Big data : Ubiquick passe au crible 350 secteurs d'activités
Stéphanie Borg
Stéphanie Borg
Chaque jour, quelques milliers d'études publiques (statistiques, données, rapports) sont mises en ligne sur internet. Si Google permet d'accéder à ce type d'information gratuitement, elles sont parfois difficiles à identifier.
Quelques éditeurs ont mis au point des moteurs de recherche spécifiques et spécialisés dans la détection de ces données. Parmi eux, le lyonnais Ubiquick, qui a réussi à imposer sa plateforme, reportlinker.com, aux côtés du japonais Global Information ou de l'américain marketresearch.com.
Objectif affiché : faire gagner du temps aux utilisateurs grâce à cette plateforme unique de recherche via des mots-clés proposant une vue rapide du sujet avant le téléchargement définitif.

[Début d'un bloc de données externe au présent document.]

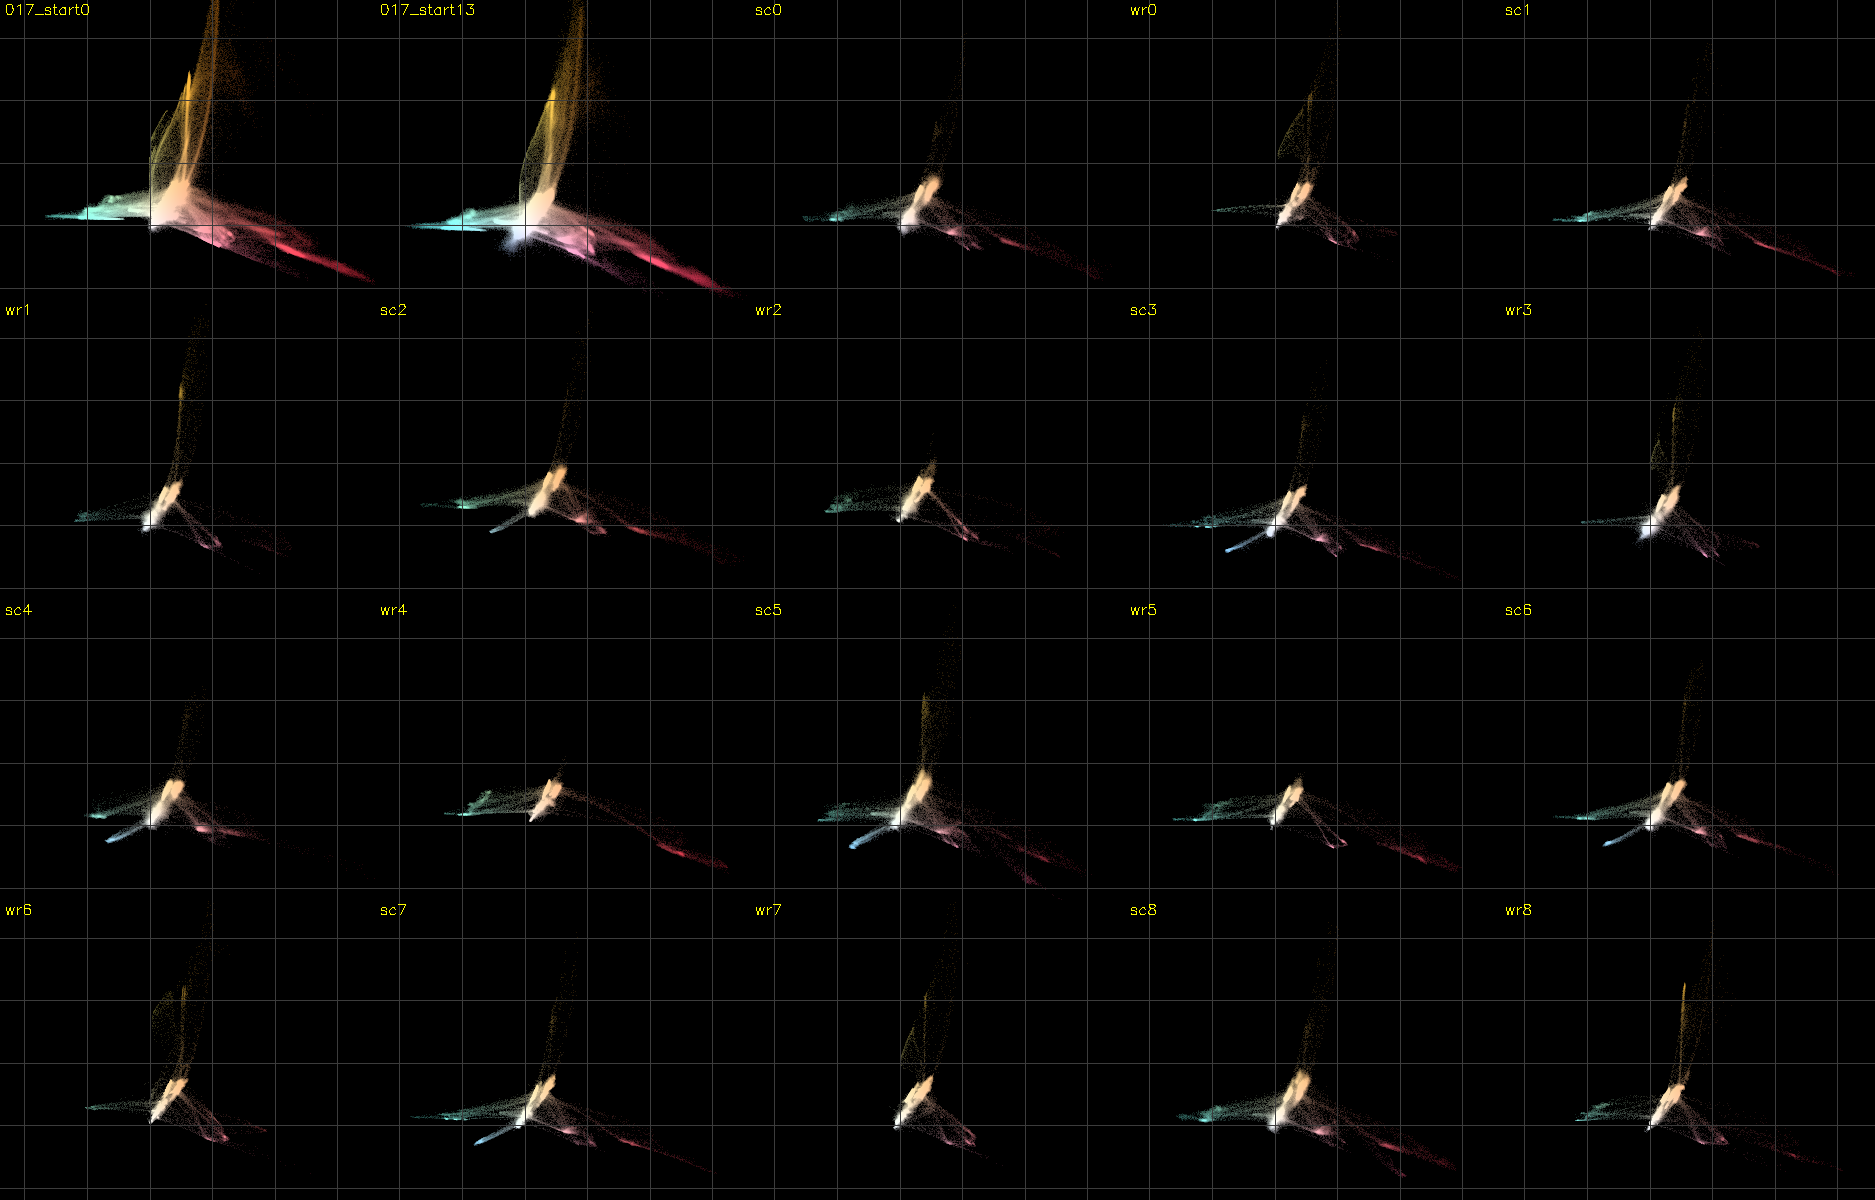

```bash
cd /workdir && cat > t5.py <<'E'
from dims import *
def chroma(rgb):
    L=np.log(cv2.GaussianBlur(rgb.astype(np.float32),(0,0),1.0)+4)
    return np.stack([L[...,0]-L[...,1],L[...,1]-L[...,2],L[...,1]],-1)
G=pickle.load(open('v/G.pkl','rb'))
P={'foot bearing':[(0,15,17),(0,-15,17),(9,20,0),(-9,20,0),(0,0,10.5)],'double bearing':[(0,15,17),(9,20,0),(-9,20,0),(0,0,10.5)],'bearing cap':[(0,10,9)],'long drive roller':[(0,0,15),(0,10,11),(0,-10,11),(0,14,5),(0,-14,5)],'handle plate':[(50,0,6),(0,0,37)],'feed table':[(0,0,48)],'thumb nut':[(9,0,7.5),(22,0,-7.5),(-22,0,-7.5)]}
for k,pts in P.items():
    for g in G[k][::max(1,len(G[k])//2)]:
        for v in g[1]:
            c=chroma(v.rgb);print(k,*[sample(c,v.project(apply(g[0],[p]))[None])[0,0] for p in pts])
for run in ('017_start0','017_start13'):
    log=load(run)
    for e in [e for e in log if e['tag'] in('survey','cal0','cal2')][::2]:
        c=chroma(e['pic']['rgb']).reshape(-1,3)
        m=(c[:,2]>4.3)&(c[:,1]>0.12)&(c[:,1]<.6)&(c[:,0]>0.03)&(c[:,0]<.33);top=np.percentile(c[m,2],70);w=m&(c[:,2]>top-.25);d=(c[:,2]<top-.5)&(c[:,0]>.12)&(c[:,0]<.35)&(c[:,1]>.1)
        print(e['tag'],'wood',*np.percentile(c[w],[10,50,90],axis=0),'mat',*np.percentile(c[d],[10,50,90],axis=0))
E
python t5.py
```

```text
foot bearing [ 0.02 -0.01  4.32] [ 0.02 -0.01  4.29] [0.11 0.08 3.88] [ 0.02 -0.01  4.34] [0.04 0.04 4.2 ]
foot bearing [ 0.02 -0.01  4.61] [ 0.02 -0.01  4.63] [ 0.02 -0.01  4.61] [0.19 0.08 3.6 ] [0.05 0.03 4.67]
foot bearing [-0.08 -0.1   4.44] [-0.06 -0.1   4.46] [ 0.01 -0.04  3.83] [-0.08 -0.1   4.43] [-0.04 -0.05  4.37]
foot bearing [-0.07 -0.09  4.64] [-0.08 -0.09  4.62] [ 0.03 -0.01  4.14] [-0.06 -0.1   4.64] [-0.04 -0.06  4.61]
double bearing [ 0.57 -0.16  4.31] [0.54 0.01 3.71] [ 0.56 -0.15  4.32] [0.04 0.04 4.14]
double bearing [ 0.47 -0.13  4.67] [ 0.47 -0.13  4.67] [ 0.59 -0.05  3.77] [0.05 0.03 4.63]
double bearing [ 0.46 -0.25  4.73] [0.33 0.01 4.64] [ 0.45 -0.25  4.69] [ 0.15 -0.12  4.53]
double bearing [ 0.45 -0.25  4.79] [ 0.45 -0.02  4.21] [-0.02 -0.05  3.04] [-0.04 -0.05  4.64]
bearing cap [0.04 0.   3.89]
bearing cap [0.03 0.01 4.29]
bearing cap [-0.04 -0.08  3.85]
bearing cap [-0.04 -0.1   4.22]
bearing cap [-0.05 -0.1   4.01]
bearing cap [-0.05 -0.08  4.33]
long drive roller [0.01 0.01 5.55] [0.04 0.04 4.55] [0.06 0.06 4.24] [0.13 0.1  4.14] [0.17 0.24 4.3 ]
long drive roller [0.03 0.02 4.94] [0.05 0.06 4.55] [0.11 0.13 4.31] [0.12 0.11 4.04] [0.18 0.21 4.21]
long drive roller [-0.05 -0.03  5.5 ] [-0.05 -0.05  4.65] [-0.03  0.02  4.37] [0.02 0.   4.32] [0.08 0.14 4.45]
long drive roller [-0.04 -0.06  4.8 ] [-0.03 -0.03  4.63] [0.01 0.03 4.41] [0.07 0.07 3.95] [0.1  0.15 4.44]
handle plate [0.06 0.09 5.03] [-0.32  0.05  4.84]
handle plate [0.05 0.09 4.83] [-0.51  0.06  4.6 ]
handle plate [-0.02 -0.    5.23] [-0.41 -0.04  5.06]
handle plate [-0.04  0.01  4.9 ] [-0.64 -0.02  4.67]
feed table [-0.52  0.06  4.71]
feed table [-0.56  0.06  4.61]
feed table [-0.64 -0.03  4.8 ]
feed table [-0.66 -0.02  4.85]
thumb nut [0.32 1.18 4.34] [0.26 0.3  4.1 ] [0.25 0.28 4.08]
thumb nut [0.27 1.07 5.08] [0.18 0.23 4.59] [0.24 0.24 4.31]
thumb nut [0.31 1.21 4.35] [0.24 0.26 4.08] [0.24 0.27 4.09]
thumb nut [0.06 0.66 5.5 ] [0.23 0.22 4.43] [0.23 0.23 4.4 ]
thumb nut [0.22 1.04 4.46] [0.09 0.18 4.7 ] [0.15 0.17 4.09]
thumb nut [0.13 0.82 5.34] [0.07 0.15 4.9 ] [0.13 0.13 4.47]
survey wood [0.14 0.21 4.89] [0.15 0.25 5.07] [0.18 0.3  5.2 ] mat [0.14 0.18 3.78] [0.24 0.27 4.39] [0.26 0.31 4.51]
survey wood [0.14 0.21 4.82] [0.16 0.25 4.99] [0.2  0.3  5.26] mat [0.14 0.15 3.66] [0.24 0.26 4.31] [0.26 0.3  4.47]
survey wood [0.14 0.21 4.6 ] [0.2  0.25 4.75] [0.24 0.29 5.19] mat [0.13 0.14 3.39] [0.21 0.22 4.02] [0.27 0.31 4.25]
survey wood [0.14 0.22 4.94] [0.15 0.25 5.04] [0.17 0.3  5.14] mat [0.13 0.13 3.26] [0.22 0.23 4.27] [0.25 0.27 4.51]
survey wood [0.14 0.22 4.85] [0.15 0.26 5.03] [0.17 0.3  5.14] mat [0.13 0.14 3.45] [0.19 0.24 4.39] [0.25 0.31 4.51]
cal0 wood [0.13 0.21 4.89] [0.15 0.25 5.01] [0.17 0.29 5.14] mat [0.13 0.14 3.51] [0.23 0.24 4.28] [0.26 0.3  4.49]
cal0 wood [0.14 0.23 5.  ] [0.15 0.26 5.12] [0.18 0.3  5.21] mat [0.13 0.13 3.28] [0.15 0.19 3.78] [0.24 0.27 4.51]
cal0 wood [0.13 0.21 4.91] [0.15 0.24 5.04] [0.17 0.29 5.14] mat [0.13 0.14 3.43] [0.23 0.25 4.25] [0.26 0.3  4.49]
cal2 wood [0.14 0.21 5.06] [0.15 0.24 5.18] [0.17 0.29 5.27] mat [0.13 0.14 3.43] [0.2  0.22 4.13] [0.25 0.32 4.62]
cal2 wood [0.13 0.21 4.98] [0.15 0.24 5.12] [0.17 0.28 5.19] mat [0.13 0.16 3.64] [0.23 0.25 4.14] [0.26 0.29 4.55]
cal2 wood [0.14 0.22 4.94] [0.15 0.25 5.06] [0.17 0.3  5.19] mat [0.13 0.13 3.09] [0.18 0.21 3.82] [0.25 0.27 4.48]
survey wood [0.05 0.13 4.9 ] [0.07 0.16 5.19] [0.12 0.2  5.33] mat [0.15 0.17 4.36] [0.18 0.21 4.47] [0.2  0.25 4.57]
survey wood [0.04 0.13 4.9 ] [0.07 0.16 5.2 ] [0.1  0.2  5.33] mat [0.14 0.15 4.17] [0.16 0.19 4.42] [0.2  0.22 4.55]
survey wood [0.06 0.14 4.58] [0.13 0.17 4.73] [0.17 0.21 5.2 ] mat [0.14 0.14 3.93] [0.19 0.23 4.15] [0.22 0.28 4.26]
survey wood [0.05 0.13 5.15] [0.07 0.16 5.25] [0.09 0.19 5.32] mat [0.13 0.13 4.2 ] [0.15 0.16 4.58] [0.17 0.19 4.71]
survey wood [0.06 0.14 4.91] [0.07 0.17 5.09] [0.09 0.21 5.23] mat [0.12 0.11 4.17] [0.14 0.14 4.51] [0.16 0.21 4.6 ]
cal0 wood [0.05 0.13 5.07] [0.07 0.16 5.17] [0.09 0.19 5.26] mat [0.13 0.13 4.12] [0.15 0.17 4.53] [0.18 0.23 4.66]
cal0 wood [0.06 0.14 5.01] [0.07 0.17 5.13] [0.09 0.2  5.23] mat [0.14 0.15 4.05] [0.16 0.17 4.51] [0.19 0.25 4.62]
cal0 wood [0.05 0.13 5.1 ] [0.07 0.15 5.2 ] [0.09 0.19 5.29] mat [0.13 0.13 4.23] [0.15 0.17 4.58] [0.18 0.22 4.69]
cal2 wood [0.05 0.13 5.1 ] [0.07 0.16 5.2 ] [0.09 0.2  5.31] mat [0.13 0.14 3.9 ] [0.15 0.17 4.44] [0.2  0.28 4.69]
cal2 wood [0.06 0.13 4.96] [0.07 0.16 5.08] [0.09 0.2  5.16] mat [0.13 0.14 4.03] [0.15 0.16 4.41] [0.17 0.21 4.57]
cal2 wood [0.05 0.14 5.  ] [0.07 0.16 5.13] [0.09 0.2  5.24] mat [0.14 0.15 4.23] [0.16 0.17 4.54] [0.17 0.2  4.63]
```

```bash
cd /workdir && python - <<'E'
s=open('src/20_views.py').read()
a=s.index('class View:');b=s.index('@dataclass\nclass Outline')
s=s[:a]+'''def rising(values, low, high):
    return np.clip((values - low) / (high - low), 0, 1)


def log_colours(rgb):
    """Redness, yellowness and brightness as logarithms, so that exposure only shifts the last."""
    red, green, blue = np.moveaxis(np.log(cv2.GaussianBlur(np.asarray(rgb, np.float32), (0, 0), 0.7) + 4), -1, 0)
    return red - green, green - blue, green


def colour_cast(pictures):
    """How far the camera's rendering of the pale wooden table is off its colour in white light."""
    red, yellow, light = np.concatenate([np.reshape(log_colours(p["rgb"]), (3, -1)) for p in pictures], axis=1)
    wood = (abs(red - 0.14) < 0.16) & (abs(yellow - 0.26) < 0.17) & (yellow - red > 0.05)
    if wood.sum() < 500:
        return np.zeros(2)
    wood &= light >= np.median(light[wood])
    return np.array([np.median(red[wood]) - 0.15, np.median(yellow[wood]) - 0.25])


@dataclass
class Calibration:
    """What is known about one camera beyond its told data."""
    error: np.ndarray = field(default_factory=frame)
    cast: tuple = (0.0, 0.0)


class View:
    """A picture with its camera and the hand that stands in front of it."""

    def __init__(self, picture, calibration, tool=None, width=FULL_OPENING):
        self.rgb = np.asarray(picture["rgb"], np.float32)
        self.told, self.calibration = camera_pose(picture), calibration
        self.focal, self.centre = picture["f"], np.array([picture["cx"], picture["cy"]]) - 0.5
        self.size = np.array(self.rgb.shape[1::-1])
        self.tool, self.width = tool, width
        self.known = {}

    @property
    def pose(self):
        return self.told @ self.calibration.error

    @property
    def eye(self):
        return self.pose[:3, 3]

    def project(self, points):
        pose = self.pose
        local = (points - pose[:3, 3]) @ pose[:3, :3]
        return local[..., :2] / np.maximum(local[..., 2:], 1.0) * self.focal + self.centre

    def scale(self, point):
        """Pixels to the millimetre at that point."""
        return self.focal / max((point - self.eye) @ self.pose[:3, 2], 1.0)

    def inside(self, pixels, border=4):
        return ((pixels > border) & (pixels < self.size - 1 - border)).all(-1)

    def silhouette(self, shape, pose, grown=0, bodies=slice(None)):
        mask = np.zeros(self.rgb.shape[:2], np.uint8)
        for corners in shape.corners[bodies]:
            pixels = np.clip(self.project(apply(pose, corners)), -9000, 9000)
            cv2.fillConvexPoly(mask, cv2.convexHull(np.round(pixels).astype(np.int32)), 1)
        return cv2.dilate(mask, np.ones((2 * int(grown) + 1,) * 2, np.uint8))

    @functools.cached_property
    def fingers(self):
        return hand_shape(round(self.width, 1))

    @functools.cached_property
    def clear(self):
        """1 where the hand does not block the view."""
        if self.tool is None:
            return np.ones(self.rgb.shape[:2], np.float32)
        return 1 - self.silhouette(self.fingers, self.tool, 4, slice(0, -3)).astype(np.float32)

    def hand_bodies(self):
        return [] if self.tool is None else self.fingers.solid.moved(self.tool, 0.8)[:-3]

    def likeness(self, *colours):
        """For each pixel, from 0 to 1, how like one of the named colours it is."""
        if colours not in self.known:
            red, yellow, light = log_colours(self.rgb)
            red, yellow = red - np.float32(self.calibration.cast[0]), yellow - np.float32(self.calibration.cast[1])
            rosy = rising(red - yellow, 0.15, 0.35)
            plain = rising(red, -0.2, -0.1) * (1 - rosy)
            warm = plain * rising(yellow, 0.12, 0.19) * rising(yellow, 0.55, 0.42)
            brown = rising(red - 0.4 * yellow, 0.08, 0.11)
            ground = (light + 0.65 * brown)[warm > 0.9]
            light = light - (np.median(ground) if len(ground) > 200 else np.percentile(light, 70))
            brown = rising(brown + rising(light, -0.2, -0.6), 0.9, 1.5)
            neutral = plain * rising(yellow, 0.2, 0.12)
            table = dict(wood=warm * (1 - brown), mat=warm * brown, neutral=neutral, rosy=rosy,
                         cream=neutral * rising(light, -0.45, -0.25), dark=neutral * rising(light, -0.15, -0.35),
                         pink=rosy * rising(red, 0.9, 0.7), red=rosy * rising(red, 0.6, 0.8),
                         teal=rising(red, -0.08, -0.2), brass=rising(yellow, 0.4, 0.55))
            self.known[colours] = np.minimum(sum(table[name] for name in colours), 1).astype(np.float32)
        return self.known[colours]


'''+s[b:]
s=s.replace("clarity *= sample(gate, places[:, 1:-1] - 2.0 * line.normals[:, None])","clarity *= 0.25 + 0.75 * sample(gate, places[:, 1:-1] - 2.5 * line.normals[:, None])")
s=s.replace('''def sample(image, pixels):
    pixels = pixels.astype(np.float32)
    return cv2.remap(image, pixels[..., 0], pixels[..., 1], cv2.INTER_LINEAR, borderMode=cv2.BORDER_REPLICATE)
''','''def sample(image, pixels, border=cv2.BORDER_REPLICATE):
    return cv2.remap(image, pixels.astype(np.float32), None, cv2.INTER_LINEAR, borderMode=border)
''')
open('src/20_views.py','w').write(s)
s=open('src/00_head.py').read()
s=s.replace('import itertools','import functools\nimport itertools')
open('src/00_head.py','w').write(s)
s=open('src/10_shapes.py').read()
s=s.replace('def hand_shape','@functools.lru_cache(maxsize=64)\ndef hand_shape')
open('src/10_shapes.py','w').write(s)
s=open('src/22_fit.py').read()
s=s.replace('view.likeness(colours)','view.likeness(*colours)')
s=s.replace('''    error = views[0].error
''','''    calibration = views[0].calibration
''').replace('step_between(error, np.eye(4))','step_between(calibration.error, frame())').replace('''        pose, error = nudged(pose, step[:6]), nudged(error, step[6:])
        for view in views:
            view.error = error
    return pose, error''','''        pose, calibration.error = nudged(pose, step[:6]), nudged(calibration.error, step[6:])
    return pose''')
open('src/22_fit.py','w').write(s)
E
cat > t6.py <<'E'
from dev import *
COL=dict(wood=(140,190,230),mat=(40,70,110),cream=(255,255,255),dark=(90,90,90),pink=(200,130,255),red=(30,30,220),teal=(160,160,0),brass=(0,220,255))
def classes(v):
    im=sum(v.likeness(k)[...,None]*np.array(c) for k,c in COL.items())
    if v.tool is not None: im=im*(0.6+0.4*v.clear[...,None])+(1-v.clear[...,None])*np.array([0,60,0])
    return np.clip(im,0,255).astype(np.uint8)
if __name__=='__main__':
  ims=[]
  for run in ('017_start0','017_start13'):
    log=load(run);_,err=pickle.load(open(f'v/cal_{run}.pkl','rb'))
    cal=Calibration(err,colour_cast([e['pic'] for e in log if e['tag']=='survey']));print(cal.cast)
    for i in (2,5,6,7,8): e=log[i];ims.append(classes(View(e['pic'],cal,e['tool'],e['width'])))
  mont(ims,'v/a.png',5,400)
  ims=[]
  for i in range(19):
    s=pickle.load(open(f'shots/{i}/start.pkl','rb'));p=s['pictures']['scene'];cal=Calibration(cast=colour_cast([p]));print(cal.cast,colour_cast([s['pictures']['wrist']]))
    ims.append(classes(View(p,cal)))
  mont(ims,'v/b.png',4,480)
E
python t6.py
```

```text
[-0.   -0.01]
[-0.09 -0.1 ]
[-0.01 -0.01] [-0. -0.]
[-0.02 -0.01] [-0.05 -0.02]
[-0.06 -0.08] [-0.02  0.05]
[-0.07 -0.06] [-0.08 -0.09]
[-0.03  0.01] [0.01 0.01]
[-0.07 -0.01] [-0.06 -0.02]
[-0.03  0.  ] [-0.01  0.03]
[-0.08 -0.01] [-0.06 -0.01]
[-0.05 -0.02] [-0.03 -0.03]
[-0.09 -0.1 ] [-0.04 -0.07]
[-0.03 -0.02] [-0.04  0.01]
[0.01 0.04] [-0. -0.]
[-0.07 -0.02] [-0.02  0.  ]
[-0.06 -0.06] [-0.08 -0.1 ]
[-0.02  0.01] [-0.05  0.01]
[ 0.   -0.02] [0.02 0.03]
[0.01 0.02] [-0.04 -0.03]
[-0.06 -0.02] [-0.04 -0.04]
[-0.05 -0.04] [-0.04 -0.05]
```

Lancé en 2007, le site s'appuie sur une base de données de quatre millions de documents et compte 4 000 abonnés sur une formule d'abonnement au mois. Il produit des analyses sur 350 secteurs d'activités.
Si Ubiquick (48 salariés dont 45 basés à Lyo,n le reste étant réparti à Oxford, Londres et Francfort) a réussi à convaincre, c'est grâce à son moteur 100 % anglophone. Il réalise ainsi 97 % de son chiffre d'affaires (8 millions d'euros en 2015) à l'export, en priorité aux États-Unis.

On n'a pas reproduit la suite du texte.